Proposed Rule on FHLBank System Boards of Directors and Executive Management.On November 4, 2024, the FHFA published a notice of proposed rulemaking that would revise regulations addressing boards of directors and overall corporate governance of the FHLBanks and the Office of Finance. If adopted as proposed, it would, among other things: (1) affect director compensation by allowing the Director of the FHFA to establish an annual amount of director compensation that the Director determines is reasonable; (2) require the FHLBanks to complete and submit background checks to the FHFA on every nominee for a directorship; (3) change public interest independent director qualifications, in part, by requiring a person to have advocated for, or otherwise acted primarily on behalf of or for the direct benefit of, consumers or the community to meet the representation requirement; (4) expand the list of qualifying experiences for all Bank independent directors to include artificial intelligence, information technology and security, climate-related risk, Community Development Financial Institutions business models, and modeling; and (5) establish a review process for director performance and participation, together with a process for removing FHLBank directors for cause. Other proposed revisions address, among other things, Bank conflicts of interest policies, covering all our employees, including specific limitations on executive officers and senior management, and record retention.

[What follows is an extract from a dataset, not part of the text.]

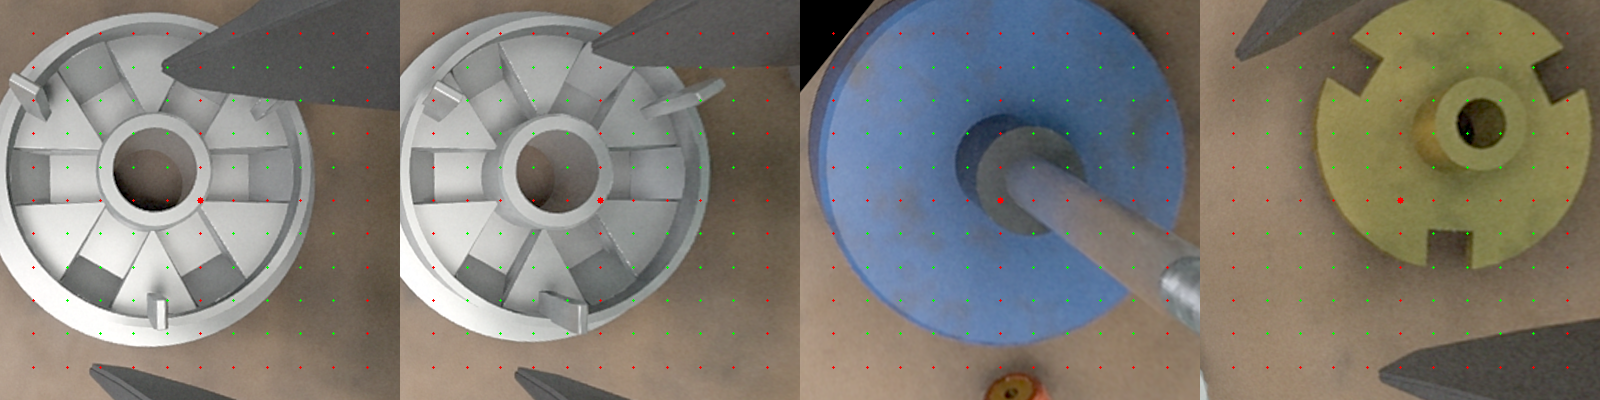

Several of the proposed revisions would result in significant changes to the nomination, election, and retention of directors on our board if adopted as proposed. Additional director eligibility requirements and limitations on, and potential reductions or limitations to, director compensation resulting from the proposed rule could hinder our ability to recruit and retain the talent and expertise that are critical to our ability to satisfy our mission, particularly given the growing complexities of the finance industry. We continue to consider the effect that the proposed rule could have on us.
CREDIT RATING AGENCY DEVELOPMENTS
As of February 28, 2025, Moody's long- and short-term credit ratings for us and the 10 other FHLBanks are Aaa and P-1, with a negative outlook.
As of February 28, 2025, S&P's long- and short-term credit ratings for us and the 10 other FHLBanks are AA+ and A-1+, with a stable outlook.